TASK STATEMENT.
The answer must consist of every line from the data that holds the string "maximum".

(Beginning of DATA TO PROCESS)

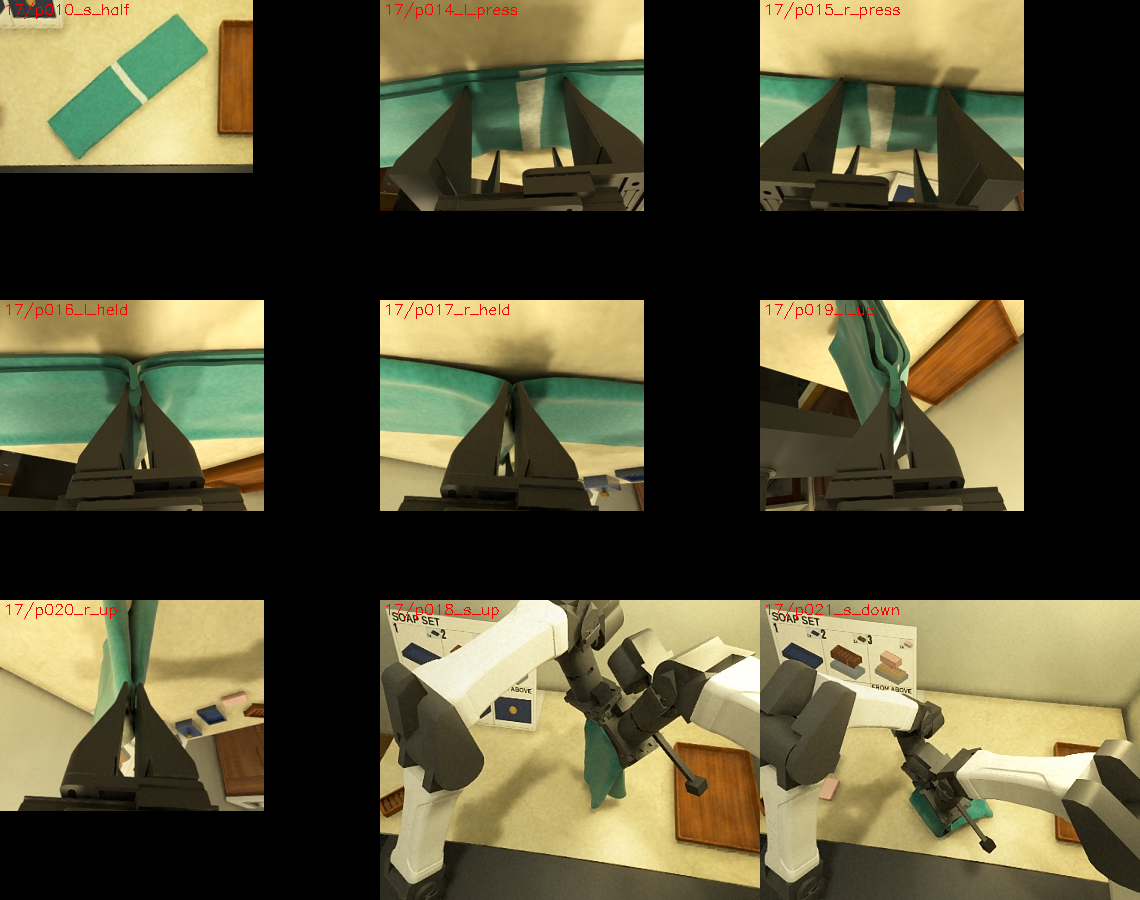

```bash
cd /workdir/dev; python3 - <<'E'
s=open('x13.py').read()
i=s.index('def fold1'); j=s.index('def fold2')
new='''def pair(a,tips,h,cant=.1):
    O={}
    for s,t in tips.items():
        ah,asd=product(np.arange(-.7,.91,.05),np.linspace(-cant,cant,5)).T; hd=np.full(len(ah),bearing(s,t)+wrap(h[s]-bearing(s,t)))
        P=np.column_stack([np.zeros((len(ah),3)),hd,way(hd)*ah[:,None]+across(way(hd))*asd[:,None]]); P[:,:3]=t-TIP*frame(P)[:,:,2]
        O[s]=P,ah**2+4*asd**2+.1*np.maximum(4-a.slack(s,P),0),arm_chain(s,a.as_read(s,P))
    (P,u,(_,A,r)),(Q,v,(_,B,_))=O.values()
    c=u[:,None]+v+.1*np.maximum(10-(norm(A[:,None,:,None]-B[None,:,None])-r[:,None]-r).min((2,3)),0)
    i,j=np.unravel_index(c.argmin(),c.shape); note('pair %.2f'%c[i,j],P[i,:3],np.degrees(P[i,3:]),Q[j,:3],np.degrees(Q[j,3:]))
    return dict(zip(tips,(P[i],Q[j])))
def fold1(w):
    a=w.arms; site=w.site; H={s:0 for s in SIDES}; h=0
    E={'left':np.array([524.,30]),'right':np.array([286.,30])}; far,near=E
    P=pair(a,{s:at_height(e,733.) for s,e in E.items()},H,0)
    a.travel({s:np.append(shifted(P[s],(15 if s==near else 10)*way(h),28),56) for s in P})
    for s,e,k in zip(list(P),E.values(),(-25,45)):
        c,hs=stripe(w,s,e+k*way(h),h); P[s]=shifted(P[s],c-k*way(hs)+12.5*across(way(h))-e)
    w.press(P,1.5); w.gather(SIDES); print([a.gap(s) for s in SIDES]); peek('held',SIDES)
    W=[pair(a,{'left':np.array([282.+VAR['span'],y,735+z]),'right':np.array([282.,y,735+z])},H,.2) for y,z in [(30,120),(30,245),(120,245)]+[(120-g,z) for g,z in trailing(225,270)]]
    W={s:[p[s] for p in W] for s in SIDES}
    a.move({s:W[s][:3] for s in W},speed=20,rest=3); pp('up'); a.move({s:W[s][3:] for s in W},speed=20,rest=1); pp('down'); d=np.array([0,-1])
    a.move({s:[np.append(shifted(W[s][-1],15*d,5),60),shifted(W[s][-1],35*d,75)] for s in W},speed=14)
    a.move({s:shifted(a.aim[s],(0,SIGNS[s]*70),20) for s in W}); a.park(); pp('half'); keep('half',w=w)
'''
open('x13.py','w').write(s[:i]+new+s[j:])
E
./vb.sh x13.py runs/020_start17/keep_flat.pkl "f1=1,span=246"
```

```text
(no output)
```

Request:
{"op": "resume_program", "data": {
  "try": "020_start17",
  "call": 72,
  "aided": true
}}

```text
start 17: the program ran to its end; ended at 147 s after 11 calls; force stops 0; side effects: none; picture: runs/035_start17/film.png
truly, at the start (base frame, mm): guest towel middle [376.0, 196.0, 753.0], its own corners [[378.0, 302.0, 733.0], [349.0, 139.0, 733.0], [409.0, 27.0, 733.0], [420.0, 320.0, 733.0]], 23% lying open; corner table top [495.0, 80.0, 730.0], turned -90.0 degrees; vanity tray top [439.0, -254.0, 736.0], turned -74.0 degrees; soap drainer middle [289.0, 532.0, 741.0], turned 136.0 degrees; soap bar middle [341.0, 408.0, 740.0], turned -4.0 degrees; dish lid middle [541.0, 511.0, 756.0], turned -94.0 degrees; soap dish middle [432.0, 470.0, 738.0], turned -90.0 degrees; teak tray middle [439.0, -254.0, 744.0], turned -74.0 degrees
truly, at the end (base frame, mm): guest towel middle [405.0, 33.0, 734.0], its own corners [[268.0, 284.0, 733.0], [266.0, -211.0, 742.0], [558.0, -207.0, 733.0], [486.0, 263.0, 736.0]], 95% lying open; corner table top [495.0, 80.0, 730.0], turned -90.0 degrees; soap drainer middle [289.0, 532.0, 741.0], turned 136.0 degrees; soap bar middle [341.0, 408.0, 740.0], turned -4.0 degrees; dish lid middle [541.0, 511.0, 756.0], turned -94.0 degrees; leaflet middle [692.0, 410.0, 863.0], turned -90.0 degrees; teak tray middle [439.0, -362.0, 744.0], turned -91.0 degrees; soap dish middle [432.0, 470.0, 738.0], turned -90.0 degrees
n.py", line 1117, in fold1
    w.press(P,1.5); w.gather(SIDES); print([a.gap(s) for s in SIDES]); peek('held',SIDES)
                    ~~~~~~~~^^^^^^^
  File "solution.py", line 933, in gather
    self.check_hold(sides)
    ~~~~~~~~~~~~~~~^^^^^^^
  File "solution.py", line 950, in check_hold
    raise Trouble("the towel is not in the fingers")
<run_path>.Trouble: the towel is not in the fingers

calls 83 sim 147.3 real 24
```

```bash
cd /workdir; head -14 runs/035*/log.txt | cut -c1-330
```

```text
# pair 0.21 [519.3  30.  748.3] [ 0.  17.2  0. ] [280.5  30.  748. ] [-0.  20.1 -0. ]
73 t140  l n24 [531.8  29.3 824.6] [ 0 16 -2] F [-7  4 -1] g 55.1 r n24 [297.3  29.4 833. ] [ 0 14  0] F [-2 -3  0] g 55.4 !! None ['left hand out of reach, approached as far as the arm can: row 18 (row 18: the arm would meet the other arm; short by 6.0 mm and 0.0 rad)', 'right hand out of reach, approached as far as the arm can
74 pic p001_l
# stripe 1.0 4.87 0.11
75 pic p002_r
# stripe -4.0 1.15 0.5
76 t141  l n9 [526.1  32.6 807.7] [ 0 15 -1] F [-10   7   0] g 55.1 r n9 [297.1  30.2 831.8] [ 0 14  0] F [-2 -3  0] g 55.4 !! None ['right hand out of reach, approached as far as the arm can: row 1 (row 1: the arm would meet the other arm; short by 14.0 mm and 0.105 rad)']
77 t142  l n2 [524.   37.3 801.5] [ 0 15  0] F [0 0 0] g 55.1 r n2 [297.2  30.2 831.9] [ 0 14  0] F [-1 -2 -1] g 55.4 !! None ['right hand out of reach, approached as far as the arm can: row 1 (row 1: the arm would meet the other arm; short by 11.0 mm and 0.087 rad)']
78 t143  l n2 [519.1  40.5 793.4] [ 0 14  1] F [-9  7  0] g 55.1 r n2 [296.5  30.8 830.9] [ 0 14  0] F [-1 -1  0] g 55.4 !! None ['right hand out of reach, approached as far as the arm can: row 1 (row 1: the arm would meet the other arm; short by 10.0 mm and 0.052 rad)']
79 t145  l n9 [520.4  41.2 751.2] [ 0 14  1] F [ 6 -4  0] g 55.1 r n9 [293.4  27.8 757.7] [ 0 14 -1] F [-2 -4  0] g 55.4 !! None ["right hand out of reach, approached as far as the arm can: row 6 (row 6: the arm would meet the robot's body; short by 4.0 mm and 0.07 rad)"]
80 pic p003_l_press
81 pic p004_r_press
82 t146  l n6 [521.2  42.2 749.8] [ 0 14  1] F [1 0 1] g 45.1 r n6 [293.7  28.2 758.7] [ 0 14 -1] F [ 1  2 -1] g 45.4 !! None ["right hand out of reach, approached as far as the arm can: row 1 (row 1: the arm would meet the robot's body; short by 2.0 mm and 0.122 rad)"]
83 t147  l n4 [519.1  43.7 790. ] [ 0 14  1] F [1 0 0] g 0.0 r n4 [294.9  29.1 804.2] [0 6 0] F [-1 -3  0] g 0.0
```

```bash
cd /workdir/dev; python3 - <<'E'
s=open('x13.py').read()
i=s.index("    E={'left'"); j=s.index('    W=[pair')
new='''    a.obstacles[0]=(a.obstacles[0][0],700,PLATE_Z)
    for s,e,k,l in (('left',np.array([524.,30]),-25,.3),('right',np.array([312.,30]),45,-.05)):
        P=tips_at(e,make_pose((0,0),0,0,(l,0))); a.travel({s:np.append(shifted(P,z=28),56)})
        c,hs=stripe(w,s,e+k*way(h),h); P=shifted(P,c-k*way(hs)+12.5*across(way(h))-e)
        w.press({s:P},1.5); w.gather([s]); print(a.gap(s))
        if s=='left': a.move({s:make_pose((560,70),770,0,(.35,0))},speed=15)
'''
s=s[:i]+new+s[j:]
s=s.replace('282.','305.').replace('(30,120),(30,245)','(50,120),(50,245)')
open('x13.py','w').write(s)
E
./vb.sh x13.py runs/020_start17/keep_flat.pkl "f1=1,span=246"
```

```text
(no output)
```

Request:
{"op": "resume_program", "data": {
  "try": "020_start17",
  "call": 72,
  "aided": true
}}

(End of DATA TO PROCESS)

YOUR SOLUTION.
        O[s]=P,ah**2+4*asd**2+.1*np.maximum(4-a.slack(s,P),0),arm_chain(s,a.as_read(s,P))
    c=u[:,None]+v+.1*np.maximum(10-(norm(A[:,None,:,None]-B[None,:,None])-r[:,None]-r).min((2,3)),0)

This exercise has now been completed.